OSHA cites concrete plant after fatal accident
By Mark McGregor
SPRINGFIELD — The Occupational Safety and Health Administration has issued two serious violation citations and proposed a combined penalty of $15,200 to the Springfield concrete plant where an off-duty worker sustained fatal injuries.
Matthew Clay, 25, of Pleasant Twp., was injured Oct. 5 when his head was crushed between the plant wall and concrete blocks at the Springfield Concrete Block and Brick Inc. plant, 1100 Mitchell Blvd. He died Oct. 17 from accidental blunt force head trauma, according to the Montgomery County Coroner’s Office.
One of the citation items — obtained by the Springfield News-Sun through a Freedom of Information Act request — indicates Springfield Concrete Block and Brick didn’t have proper safeguards to protect workers from injury where concrete blocks are rolled on a conveyor from inside the plant to the outside.
“On or about Oct. 5, 2012, a laborer was exposed to pinch point hazards when attempting to enter or look into the building where cubes of block on a conveyor are pushed out of the building through a wall opening by the cuber machine,” the citation reads.

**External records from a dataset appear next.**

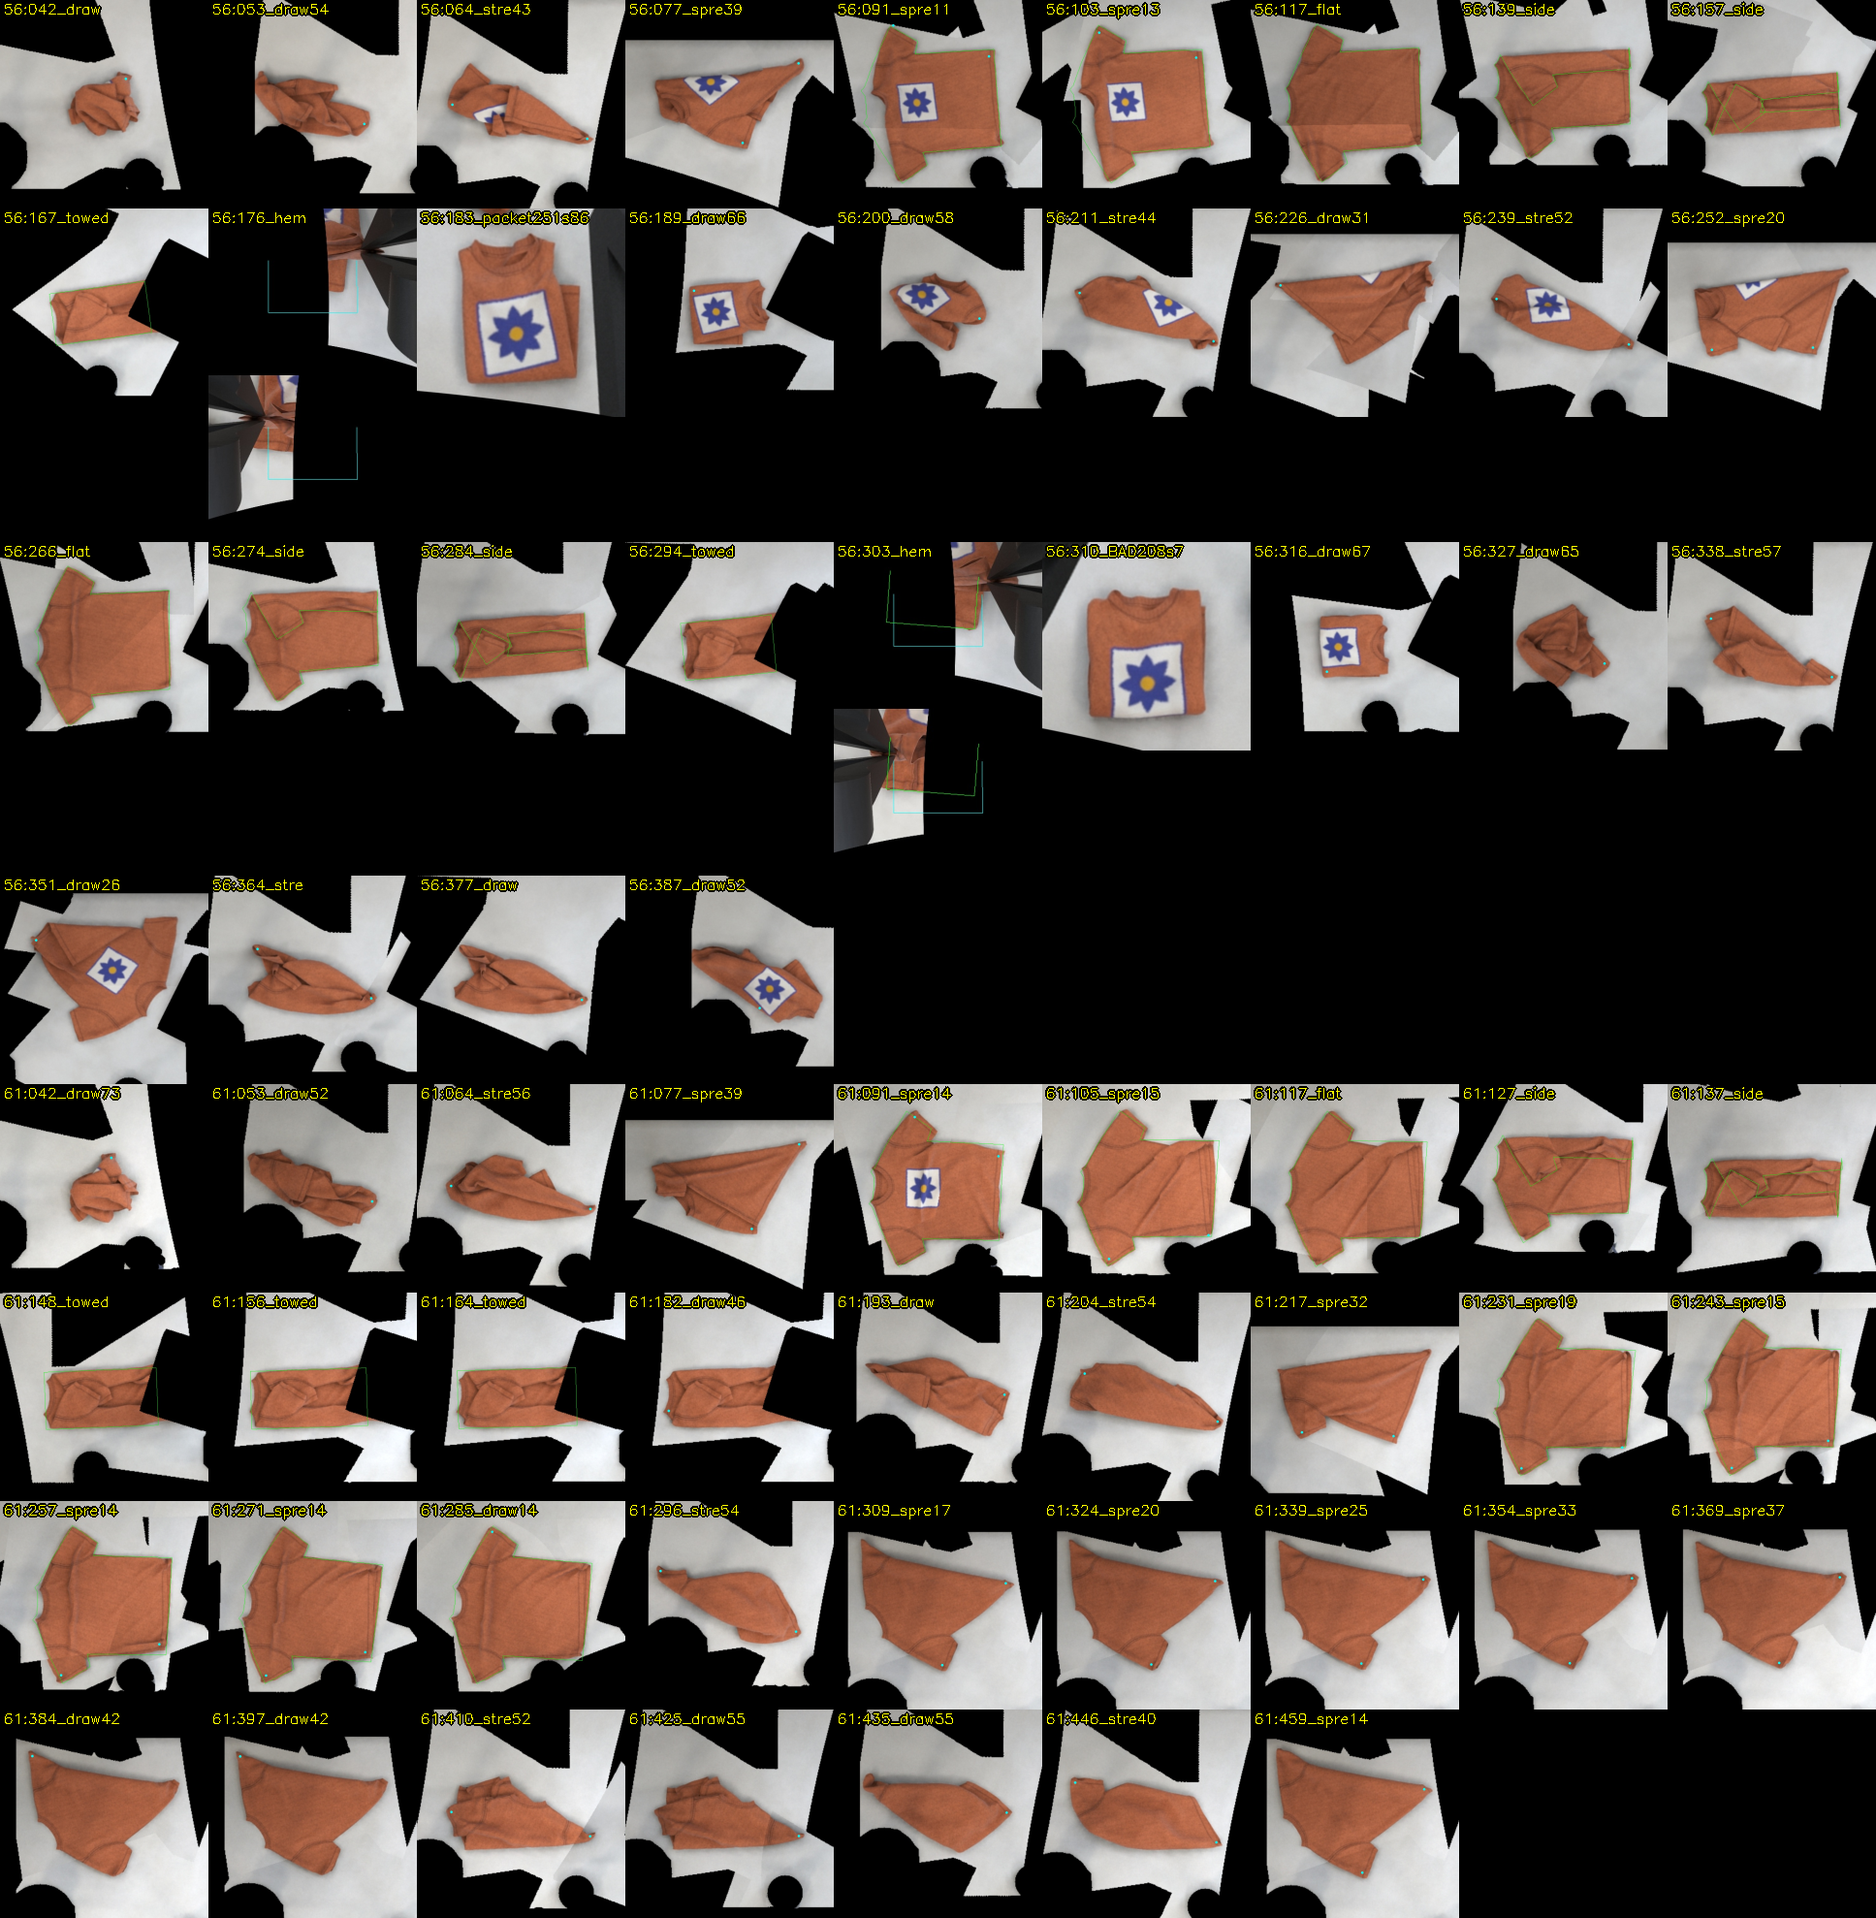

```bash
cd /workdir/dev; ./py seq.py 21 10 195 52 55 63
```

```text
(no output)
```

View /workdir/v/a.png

Business owner Robert Anderson couldn’t be reached for comment Monday. He said at the scene that the company had never had an accident that serious since he started there in 1967.
Other citation items issued to the company last month include:
• A mixing operator was exposed to potentially falling into the the concrete mixing tank when adding water because of a single guardrail in place that was 24 inches high; was exposed to rotating mixing blades due to inadequate guarding in place where dry product and water are added; and other employees were exposed to a more than nine-foot fall hazard due to only a single 35-inch high guardrail in use along a walkway.
• The employer had no written energy control program in place with the proper procedures to be followed during maintenance, cleaning and other services; didn’t ensure that each forklift operator was competent to operate them safely; didn’t administer a continuing, effective hearing conservation program; didn’t provide employees with effective information and training on hazardous chemicals; and didn’t establish and implement a written hazard communication program.
OSHA requested that the company address the concrete mixing tank guardrail issues by Jan. 29 but the report doesn’t indicate if the issue has been corrected. The chemical training was to be corrected by Feb. 19 and all other issues by March 12.
According to Bill Wilkerson, area director for OSHA’s Cincinnati office, the company has 15 working days to meet with OSHA officials in an informal conference to discuss resolving the issues, accept the citations as proposed or appeal the proposed citations in court.
The full report is not a public document until the appeal process is completed, Wilkerson said.